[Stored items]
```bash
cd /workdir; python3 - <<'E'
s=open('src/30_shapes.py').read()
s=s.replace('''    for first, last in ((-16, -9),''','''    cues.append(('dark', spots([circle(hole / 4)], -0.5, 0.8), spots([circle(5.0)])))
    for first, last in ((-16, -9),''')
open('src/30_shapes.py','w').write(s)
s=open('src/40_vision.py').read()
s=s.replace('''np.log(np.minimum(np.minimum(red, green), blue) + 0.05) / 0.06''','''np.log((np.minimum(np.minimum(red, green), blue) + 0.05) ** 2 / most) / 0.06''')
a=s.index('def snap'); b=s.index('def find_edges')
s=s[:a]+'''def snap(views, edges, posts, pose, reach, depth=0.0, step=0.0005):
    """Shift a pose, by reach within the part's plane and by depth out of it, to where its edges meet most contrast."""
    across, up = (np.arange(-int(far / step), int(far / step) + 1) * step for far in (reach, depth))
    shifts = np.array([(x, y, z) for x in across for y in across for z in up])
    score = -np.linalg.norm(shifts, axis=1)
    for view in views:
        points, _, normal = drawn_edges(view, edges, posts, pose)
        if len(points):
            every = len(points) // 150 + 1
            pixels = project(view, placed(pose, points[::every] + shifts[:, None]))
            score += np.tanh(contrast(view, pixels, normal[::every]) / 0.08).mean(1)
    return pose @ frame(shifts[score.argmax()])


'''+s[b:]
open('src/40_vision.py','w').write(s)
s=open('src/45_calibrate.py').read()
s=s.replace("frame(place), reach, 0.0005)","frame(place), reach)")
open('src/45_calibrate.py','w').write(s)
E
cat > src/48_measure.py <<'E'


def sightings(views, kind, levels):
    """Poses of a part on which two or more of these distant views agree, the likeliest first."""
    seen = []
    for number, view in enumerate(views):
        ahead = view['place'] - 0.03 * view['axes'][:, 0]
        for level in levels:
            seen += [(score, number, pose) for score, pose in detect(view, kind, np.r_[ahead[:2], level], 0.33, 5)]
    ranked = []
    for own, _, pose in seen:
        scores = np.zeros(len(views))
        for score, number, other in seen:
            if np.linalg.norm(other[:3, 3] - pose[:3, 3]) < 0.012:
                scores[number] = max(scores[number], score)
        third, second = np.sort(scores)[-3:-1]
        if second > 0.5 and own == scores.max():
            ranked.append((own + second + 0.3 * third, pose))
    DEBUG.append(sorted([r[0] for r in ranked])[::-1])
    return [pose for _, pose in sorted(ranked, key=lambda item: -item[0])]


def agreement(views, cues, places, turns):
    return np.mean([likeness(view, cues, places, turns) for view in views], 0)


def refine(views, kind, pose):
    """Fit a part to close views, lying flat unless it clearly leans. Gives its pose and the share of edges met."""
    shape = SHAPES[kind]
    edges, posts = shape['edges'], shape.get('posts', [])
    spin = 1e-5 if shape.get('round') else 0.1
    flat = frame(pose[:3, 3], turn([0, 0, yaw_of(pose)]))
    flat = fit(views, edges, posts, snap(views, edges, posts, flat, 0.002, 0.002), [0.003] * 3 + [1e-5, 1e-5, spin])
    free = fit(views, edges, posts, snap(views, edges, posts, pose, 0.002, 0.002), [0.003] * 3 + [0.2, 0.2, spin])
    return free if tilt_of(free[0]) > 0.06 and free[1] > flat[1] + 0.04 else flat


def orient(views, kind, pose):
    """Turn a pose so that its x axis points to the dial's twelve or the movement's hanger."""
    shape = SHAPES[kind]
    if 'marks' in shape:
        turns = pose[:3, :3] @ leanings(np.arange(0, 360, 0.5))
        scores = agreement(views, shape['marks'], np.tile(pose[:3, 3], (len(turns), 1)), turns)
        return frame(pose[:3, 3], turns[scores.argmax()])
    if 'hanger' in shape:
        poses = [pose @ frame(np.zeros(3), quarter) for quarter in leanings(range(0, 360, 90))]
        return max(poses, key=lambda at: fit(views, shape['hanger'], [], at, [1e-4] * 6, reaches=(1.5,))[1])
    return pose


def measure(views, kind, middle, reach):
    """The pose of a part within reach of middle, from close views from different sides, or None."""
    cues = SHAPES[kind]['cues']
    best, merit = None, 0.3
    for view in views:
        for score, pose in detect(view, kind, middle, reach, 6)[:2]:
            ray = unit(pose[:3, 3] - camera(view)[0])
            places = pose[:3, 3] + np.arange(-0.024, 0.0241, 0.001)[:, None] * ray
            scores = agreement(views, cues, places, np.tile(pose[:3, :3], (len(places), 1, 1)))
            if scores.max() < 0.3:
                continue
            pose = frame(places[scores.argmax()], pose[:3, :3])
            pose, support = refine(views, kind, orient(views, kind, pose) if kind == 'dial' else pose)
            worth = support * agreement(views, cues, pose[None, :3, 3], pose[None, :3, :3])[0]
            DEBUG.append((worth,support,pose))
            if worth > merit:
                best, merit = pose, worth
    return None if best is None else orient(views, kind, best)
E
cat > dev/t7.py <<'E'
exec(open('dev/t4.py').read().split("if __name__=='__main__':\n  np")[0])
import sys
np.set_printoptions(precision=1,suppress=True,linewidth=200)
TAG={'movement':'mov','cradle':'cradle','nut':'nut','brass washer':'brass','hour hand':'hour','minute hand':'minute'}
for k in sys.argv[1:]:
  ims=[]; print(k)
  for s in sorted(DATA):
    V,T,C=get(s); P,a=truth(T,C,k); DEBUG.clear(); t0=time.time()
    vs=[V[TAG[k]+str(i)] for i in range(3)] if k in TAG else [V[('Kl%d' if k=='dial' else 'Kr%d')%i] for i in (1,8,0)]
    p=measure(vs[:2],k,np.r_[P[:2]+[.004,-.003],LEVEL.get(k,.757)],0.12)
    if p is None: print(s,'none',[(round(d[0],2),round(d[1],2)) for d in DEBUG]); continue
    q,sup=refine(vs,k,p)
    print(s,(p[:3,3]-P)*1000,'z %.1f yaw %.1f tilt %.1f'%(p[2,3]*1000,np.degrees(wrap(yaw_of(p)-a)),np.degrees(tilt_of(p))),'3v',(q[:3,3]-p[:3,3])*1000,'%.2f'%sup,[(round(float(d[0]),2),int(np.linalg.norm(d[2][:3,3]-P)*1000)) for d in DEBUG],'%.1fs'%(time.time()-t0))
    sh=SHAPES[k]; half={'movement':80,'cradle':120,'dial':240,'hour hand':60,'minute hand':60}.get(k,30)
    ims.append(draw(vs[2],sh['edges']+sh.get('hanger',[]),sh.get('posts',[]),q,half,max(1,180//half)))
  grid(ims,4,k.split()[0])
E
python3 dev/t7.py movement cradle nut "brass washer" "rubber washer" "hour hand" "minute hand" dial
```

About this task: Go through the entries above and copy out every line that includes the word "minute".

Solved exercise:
TAG={'movement':'mov','cradle':'cradle','nut':'nut','brass washer':'brass','hour hand':'hour','minute hand':'minute'}
    sh=SHAPES[k]; half={'movement':80,'cradle':120,'dial':240,'hour hand':60,'minute hand':60}.get(k,30)
python3 dev/t7.py movement cradle nut "brass washer" "rubber washer" "hour hand" "minute hand" dial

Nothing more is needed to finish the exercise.